Technology introduction to agriculture – revolutionary herbicides

The Montana Department of Agriculture introduced an inaugural Montana Ag-Tech Innovation and Investment Summit.

The kick-off event is intended to advance agriculture.

A full-day event on January 24, 2023 with guest speakers, networking opportunities and a Shark Tank-style pitch arena.

A stack of applicants narrowed down to 10 finalists – ready to deliver a 60 second elevator pitch for industry leaders and potential investors.

David Sands and Claire Sands Baker were one of ten finalists – a father-daughter duo.

“I have to say now is the time,” said David.

“This is actually our start day,” Claire added.

Claire Sands Baker is CEO and co-founder of Kuvu Bio Solutions, a biological herbicide company. Her father, David, is a former professor at Montana State University in the Department of Plant Science and Plant Pathology.

“A plant cell is very similar to a computer. It has to make a hundred decisions a minute. This allows it to throw out certain genes that aren’t efficient, and that becomes a weakness. If you understand how computers work, plants work the same way.’ Sands briefly explained the science.

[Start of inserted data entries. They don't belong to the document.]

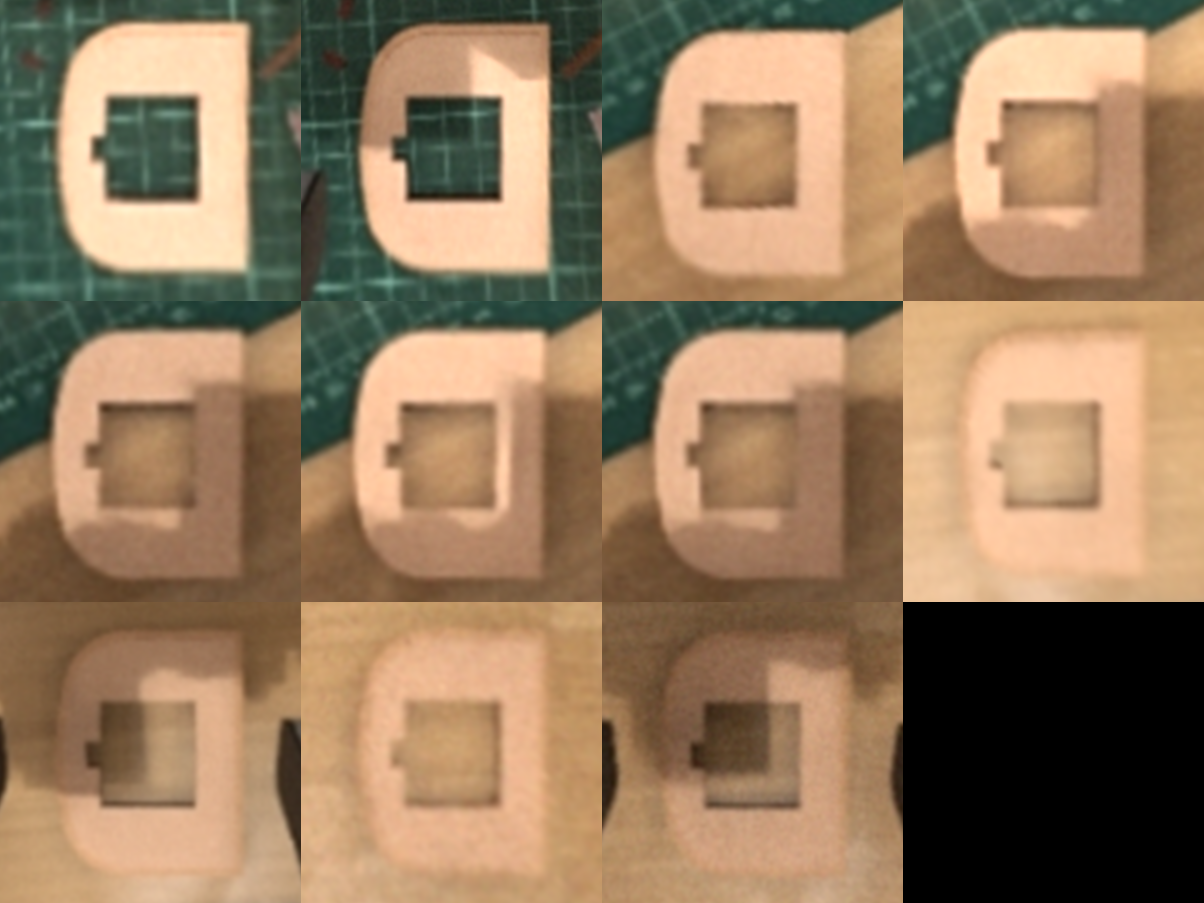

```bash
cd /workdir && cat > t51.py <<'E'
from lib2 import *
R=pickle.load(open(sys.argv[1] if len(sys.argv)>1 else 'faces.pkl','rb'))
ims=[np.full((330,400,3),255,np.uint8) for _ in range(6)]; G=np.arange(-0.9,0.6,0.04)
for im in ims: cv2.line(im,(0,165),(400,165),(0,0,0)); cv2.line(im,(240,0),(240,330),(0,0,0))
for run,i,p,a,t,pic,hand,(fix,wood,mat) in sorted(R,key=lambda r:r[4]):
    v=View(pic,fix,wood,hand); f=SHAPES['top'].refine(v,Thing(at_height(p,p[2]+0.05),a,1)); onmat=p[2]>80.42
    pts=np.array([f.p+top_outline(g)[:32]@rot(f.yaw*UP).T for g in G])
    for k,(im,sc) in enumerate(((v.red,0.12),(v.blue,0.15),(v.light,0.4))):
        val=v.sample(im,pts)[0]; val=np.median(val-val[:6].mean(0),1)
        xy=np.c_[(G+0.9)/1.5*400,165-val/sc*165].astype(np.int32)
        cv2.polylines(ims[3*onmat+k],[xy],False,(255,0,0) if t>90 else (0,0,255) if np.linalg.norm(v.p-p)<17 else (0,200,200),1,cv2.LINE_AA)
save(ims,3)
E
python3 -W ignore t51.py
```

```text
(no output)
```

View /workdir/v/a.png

The science they work with is different from what is used today.

The chemical herbicide industry makes $35 billion a year. Synthetic herbicides.

The science the Sands duo are working on is taking herbicide-resistant weeds and using plant biology and fungi to defeat them. Something the two piloted in Kenya, Africa.

“It is very important to understand where the farmers come from. The product developed there is therefore Human Centered Design. Women farmers, smallholders plant with their hands. We had to find a way to distribute this product that would work with them. We will do the same when developing products in the United States,” said Klara.

The research the two found in Kenya focuses on food security in developing countries.

What it can do for farmers in the United States is fight evolution with evolution.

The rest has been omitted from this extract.